We have read with interest the article 'Pericapsular nerve group (PENG) block: A feasibility study of landmark based technique,' by Jadon et al. We want to congratulate them, as feasibility and safety of a landmark technique will contribute to a widespread use of this block in situations of low ultrasound availability. They performed 4 of 10 blocks under ultrasound guidance in an out-of-plane approach, leading to optimal analgesia. According to our experience, several advantages arise with this approach.
Some precautions should be considered in pericapsular nerve group (PENG) block. Proximity to the femoral vessels and nerve should preclude to medial-to-lateral injection. The tip of the needle should not be placed in the medial aspect of the psoas tendon due to the proximity of urinary viscera or obturator nerve. Lateral femoral cutaneous nerve injury should also be avoided, as it is usually located close to the prick point. An out-of-plane technique would minimise the chance of unintentional harm, as the prick is given more medial and needle tip is directed to an outer zone of iliac bony edge.
A preliminary scan can easily discard anatomical abnormalities, minimising the chance of unintentional damage, as the whole path of needle cannot be seen with this approach. It could also be a better alternative when high-quality ultrasound equipment is unavailable, as the identification of the whole needle is not necessary.

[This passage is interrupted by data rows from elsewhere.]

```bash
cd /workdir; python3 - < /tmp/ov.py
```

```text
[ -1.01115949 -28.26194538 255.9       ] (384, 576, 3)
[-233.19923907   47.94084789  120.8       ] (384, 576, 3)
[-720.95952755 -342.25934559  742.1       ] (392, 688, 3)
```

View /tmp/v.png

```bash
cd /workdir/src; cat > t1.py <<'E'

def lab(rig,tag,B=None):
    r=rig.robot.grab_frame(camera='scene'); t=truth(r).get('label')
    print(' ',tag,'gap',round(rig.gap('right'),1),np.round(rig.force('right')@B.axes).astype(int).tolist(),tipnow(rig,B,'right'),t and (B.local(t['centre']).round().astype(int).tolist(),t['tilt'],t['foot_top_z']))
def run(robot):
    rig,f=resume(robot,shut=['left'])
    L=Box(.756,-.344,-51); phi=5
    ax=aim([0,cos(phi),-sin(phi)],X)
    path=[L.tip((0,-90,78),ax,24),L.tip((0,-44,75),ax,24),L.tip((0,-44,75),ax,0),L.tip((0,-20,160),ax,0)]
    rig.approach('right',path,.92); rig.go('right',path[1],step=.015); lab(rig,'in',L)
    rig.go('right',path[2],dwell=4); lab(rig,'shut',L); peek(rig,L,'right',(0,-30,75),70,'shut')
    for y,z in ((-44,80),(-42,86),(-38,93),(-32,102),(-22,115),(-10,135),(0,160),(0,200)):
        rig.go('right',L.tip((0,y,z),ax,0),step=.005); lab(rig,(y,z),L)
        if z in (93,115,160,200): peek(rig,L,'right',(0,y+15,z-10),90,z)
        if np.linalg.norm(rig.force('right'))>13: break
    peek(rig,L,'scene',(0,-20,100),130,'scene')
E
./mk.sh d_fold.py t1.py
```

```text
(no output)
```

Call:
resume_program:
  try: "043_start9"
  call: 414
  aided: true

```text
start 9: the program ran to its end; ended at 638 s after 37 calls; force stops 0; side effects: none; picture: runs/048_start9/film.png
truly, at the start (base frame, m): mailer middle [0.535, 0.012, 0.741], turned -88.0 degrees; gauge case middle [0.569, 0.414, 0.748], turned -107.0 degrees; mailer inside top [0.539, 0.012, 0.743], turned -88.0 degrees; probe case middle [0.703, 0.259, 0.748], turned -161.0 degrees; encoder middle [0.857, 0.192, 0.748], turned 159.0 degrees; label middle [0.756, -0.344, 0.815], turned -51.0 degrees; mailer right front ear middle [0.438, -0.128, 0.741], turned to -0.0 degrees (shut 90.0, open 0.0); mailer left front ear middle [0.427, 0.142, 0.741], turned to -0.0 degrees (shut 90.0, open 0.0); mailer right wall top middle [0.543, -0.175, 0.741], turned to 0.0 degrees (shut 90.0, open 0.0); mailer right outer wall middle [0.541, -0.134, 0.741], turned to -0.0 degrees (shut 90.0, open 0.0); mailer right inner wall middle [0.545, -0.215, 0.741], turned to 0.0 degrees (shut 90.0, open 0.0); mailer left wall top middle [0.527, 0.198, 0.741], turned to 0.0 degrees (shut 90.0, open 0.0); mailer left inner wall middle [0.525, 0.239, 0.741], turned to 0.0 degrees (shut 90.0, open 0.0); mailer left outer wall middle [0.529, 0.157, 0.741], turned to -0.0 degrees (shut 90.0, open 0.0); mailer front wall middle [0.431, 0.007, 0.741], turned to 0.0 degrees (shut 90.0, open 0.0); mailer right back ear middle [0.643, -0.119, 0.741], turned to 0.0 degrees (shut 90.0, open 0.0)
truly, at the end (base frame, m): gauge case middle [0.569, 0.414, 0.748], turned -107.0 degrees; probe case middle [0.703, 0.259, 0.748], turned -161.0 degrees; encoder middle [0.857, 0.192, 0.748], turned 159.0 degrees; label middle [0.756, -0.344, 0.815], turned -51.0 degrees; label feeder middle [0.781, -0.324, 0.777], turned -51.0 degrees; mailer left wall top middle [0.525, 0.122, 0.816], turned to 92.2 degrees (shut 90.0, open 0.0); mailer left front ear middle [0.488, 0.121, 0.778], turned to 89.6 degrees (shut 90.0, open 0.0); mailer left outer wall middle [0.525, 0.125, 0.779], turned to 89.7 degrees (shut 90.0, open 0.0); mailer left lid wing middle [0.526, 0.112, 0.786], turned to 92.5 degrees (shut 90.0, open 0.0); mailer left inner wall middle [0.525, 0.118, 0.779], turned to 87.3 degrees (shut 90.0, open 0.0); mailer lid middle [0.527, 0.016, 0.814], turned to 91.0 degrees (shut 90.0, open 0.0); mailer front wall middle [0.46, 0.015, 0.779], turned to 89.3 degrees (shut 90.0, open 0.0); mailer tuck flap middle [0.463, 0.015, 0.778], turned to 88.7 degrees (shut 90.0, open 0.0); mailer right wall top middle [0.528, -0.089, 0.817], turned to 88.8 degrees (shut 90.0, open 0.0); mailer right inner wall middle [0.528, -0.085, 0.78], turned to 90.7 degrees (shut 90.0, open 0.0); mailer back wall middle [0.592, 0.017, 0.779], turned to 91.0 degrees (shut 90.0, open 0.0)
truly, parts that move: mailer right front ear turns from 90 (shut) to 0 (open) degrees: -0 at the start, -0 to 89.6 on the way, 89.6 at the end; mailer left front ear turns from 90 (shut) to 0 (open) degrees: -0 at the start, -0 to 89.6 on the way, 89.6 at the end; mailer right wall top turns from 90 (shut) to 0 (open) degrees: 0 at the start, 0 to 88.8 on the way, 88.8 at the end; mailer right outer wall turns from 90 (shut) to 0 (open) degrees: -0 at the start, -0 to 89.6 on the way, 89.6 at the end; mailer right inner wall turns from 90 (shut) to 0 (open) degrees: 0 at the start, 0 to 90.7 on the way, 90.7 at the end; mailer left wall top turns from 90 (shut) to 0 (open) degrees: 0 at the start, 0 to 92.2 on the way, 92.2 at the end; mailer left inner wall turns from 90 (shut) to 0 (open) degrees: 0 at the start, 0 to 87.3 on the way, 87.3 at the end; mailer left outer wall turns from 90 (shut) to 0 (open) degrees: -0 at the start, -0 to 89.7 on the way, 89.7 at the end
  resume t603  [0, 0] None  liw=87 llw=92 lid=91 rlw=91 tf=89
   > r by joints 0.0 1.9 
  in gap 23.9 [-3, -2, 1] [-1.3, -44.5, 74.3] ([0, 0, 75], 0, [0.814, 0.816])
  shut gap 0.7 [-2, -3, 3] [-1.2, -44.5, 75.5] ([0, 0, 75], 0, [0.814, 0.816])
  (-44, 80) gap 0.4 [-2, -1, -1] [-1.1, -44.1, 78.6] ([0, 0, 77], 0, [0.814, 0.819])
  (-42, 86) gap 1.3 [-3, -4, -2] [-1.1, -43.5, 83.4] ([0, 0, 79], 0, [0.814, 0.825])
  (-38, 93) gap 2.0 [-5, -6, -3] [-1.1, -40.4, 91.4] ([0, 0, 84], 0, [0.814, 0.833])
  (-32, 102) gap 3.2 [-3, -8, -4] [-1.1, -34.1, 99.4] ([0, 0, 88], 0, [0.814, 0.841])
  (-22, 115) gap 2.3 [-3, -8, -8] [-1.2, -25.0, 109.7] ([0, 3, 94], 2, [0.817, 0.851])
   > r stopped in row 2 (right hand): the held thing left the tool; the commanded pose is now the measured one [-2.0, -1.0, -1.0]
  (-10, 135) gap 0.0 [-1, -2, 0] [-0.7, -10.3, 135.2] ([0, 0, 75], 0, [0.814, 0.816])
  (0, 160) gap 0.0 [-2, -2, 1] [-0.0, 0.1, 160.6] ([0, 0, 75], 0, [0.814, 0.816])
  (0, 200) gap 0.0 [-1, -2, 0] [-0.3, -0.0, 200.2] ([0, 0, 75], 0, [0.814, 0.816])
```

PENG block efficacy was corroborated by our group using an 'in-plane' approach, showing less opioid consumption after total hip replacement. Based on our recent experience, we suggest an 'out-of-plane' approach as a quicker and potentially safer alternative.
PENG block was performed in 38 patients. Approach was chosen according to the preference of the anaesthetist. We measured the time needed to block performance, including preliminary scan, and morphine consumption. No neurologic or vascular damage was detected [Table 1].
Several disadvantages should be considered. Out-of-plane blocks are usually difficult in unexperienced hands and catheter placement could be more difficult.
To sum up, 'out-of-plane' approach [Figure 1] carries benefits like a quicker technique. It could also be a safer choice, although further studies are needed to determine it.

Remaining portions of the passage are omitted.